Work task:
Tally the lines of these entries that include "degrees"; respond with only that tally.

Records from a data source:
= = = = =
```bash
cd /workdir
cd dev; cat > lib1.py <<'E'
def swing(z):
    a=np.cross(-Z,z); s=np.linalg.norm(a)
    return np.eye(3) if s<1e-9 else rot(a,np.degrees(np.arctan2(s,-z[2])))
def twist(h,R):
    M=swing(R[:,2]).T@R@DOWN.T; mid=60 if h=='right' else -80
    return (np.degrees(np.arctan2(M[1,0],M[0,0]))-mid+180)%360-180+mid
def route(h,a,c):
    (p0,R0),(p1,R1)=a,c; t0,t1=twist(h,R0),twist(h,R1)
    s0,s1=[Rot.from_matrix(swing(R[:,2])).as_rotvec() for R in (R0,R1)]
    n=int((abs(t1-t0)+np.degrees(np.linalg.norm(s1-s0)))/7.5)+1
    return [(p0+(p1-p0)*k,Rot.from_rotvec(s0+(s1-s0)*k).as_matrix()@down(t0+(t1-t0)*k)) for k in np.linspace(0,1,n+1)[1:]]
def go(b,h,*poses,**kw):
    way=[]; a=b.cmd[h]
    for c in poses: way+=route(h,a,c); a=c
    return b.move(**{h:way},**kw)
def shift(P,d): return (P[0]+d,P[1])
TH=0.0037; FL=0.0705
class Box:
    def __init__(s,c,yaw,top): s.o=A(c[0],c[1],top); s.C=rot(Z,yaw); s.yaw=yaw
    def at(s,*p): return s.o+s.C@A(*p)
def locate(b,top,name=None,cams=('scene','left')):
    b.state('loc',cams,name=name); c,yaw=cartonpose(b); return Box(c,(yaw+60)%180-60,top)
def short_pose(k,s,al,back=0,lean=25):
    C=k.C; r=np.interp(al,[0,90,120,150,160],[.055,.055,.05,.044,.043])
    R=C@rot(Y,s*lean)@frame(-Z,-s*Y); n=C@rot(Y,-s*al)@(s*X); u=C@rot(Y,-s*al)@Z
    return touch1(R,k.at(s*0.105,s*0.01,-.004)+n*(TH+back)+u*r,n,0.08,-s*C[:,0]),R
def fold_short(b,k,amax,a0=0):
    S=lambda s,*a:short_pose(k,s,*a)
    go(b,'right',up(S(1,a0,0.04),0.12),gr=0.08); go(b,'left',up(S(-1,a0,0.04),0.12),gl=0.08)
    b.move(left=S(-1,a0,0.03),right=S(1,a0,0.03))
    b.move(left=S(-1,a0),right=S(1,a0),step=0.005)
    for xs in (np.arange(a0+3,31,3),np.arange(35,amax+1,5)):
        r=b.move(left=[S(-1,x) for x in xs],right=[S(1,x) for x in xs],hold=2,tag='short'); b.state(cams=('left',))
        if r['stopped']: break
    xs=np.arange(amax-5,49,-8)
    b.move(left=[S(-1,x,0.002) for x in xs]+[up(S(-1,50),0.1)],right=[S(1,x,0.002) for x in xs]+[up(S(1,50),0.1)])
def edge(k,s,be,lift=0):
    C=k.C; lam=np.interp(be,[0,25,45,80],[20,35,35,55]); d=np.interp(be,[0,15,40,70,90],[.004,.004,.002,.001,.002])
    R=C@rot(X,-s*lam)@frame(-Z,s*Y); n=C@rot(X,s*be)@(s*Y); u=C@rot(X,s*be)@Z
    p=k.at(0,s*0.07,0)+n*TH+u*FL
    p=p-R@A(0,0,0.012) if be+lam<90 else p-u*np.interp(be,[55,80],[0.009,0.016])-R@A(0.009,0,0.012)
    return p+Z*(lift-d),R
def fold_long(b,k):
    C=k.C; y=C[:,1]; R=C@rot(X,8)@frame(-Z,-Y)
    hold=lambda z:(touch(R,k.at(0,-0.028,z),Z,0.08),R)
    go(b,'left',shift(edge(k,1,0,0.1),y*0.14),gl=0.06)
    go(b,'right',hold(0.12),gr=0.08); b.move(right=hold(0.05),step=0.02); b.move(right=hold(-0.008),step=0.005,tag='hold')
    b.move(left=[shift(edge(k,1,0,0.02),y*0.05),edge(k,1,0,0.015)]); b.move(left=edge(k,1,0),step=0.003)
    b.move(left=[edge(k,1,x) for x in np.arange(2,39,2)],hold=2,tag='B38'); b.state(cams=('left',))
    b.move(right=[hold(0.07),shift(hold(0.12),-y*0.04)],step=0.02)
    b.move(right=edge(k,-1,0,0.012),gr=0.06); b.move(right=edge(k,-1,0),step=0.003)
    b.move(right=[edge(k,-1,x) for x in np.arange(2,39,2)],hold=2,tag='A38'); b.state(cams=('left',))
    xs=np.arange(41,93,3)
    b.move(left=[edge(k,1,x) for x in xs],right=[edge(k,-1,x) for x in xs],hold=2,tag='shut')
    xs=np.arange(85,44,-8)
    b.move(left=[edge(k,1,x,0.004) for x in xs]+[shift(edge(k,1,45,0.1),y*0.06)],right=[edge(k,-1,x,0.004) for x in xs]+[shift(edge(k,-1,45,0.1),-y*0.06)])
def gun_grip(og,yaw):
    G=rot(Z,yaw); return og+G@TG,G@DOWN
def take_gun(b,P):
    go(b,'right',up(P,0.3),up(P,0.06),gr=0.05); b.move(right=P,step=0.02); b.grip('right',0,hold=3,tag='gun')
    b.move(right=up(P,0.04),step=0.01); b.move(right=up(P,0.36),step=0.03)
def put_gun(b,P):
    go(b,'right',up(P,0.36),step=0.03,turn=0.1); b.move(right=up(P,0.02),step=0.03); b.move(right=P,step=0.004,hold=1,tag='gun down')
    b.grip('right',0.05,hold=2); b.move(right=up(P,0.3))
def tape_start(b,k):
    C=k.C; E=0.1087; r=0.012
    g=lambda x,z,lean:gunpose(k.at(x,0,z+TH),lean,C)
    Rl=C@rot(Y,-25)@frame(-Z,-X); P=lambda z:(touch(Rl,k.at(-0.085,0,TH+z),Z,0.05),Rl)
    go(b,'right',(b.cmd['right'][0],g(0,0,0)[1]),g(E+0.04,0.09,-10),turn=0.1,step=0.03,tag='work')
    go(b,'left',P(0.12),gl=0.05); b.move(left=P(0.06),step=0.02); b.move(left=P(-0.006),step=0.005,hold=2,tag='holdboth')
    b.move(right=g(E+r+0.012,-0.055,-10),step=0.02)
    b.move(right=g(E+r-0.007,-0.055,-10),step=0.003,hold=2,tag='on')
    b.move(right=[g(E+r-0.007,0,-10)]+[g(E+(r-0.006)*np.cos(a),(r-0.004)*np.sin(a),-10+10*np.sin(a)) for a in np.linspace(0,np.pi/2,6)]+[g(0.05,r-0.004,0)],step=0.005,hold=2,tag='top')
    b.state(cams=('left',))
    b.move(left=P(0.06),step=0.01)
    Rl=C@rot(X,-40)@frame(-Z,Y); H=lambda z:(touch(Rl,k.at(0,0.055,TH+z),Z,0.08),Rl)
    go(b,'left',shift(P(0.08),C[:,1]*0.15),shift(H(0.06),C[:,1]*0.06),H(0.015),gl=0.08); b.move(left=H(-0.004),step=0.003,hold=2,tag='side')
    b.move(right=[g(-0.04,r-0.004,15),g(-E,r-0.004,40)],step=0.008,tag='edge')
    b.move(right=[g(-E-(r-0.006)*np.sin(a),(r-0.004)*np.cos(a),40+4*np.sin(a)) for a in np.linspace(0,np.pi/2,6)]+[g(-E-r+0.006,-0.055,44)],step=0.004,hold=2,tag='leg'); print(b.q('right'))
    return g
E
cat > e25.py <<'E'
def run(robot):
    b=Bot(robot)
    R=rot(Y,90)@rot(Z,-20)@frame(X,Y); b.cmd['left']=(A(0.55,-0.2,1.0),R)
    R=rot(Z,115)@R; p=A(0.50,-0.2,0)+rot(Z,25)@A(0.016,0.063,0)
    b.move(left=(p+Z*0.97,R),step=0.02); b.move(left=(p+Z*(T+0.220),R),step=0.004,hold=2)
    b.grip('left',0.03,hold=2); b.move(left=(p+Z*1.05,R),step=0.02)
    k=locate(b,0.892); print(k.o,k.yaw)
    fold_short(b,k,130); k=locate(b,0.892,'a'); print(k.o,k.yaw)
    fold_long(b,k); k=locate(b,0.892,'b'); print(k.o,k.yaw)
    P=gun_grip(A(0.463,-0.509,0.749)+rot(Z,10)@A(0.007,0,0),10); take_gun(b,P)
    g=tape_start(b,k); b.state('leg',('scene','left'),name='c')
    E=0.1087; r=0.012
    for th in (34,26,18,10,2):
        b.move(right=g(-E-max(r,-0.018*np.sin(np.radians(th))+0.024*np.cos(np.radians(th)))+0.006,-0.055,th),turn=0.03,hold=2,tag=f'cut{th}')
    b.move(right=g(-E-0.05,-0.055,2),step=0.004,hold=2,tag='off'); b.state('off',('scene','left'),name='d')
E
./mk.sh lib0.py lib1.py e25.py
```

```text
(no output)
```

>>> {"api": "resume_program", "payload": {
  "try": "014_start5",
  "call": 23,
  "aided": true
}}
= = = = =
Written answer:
3